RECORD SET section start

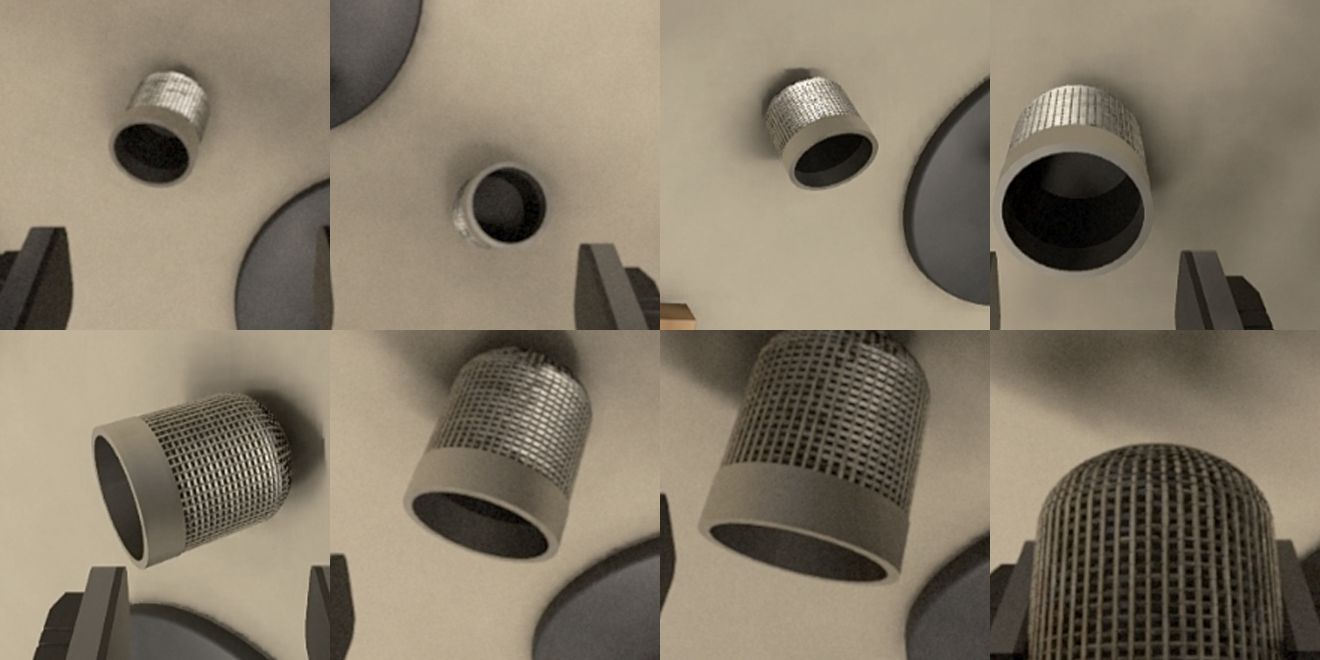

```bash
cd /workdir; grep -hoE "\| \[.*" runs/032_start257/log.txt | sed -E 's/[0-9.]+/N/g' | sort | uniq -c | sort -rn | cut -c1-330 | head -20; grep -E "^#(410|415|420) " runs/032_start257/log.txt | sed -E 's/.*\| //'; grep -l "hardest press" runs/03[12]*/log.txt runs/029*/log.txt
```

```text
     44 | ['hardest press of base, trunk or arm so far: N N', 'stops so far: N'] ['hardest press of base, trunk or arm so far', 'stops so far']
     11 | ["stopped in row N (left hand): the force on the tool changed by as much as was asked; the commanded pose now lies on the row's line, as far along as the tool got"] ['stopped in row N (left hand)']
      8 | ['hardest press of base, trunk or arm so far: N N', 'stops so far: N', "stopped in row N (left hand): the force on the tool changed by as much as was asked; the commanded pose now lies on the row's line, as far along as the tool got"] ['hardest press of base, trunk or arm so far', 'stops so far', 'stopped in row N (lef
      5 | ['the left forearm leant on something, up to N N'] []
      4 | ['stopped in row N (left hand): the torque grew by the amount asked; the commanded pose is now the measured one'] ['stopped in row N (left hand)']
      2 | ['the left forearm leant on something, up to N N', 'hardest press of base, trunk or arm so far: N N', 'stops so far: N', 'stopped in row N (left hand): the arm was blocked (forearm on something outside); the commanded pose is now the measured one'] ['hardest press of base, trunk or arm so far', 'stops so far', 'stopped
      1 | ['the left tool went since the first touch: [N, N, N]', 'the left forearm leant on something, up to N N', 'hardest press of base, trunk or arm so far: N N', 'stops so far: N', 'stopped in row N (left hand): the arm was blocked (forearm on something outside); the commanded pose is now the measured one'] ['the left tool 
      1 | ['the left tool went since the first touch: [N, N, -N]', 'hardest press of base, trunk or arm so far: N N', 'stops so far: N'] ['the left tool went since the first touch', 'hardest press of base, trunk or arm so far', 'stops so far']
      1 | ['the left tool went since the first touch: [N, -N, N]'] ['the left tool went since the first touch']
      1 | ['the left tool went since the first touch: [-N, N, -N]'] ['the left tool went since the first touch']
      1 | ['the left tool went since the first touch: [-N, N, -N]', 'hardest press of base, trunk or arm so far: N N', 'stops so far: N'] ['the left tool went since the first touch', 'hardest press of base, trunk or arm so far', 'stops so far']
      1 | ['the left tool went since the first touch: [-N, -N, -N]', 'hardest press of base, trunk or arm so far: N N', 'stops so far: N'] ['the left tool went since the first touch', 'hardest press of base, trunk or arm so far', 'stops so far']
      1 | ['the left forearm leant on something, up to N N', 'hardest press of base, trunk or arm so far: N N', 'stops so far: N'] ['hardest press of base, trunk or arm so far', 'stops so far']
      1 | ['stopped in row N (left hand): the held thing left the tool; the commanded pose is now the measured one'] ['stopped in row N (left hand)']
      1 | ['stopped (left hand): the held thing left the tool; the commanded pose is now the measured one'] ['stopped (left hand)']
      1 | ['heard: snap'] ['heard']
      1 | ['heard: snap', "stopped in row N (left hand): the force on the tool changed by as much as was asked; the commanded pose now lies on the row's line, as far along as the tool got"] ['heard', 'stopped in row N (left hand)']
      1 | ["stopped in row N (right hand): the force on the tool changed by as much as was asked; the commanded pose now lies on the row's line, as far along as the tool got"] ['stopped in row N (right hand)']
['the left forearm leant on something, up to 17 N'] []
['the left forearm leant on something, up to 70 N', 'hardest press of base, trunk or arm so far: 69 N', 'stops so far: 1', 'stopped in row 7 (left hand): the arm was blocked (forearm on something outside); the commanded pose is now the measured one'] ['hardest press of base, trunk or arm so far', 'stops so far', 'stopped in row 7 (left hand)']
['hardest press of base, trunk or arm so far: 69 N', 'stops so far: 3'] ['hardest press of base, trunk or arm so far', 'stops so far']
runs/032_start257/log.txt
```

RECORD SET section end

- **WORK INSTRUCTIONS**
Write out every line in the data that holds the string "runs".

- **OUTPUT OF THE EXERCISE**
cd /workdir; grep -hoE "\| \[.*" runs/032_start257/log.txt | sed -E 's/[0-9.]+/N/g' | sort | uniq -c | sort -rn | cut -c1-330 | head -20; grep -E "^#(410|415|420) " runs/032_start257/log.txt | sed -E 's/.*\| //'; grep -l "hardest press" runs/03[12]*/log.txt runs/029*/log.txt
runs/032_start257/log.txt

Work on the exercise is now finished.